Ну и пока Никифер Петрович мучается над дилеммой этой бутылки, Алладин добирается до отмеченного собой стола в одной из кабинок, где его определённо ждали, и остановившись там, задаётся естественным для вот таких может быть случаев вопросом с констатацией факта своего появления здесь. – Вот и я. Вы, как я понимаю, меня ждали.
Омега, кто и находился за этим столом, решил сначала уделить своим вниманием свои наручные часы, посмотрев на которые, он вернулся к Костяну, кем и был Алладин, и дал ответ, косвенно подтверждающий его предположения насчёт себя. – Не так рано. – Здесь возникает пауза, дающая, не то чтобы время сторонам разговора обдумать сложившуюся сейчас ситуацию, а каждая из сторон выжидает, давая своему собеседнику первому раскрыть то, что в общем, все они знают, но почему-то не хочется об этом первому говорить. А так как Костян находился в менее выигрышной позиции, стоя, да ещё и он сюда пришёл, то он первый и открывает свои фигуральные карты.
– Я всё взвесил, и мне недостаточно того, что мне отмерено. – Озвучивает вот такую истину насчёт себя Костян.
– Кто бы в этом сомневался. – Усмехается Омега. – И что ты хочешь?
– Вы знаете. – С долей укора и недовольства в лице дал ответ Костян.
– Добавки? – предположил Омега.
– Можно и так сказать.
– И ты, скорей всего, уже догадываешься, за счёт чего происходит эта добавка? – уставившись в Костяна немигающим взглядом холодной, без примесей откровенности, задался вопросом прояснения истины Омега. И хотя Костян и в самом деле знал ответ на этот вопрос, и он к нему мысленно готовился, дать на него ответ оказалось много сложнее, чем он думал.

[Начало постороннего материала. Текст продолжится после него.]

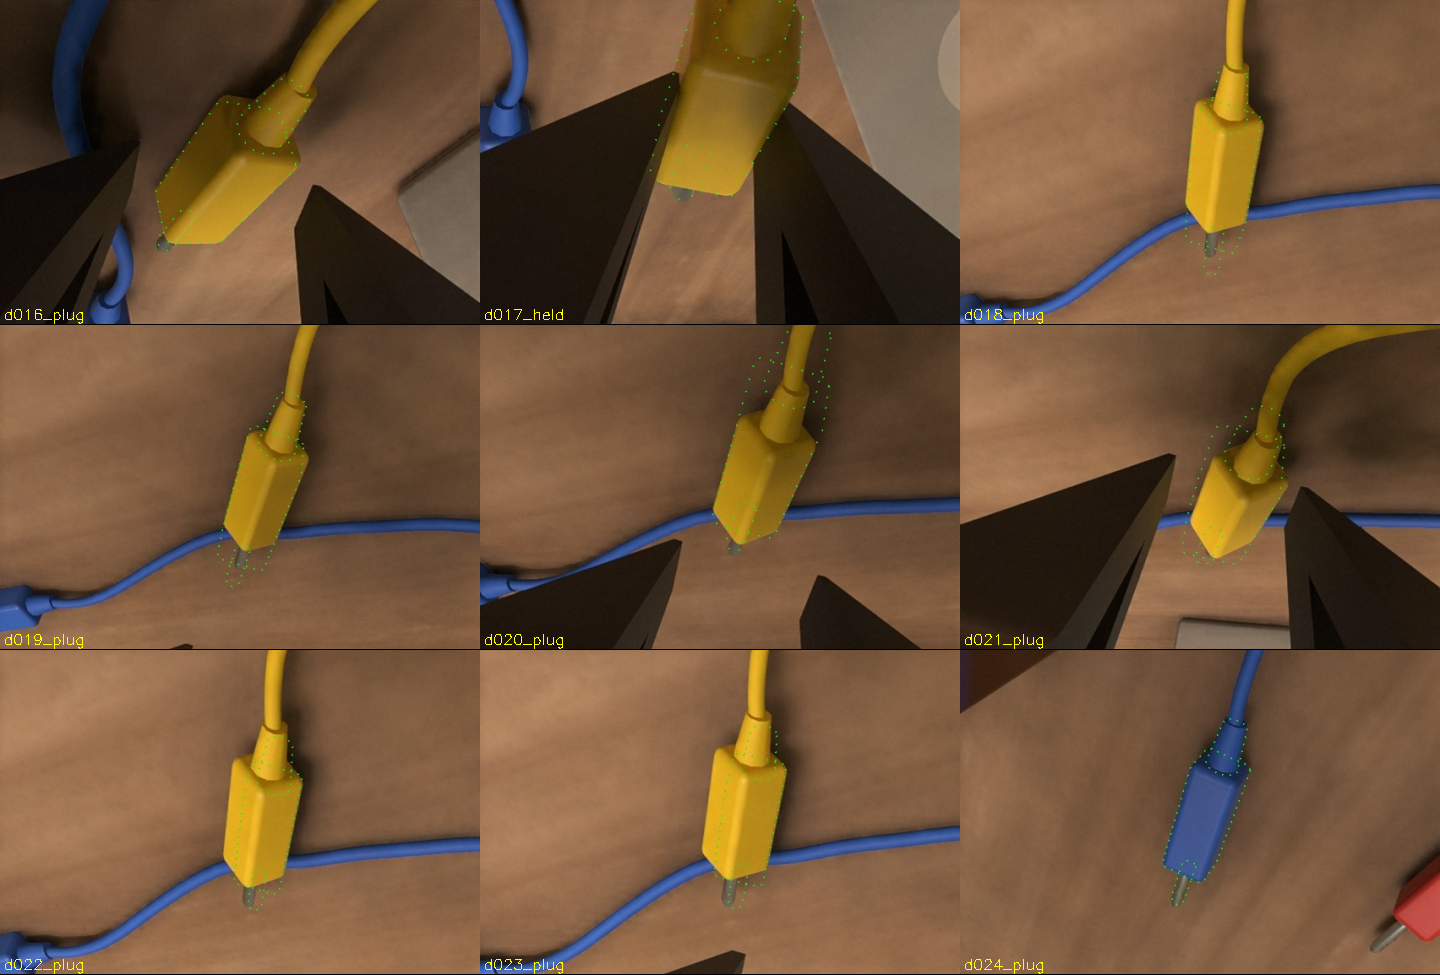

И ему потребовалась мобилизация всех душевных сил, чтобы сглотнуть всю набежавшую в рот слюну и прохрипшим голосом дать самый краткий и тихий ответ: Да.
– И ты готов, за счёт других строить своё счастье? – а вот и пошли в ход провокационные вопросы, целью которых было сыграть на человеческих чувствах нравственности Костяна, и вызвав в нём жалость к ближнему своему, таким образом переубедить в своём решении так тому и быть. Но Омега не учёл того, что Костян уже подготовил себя к этому шагу, вытравив в себе всё то, что вызывает в нём сомнения.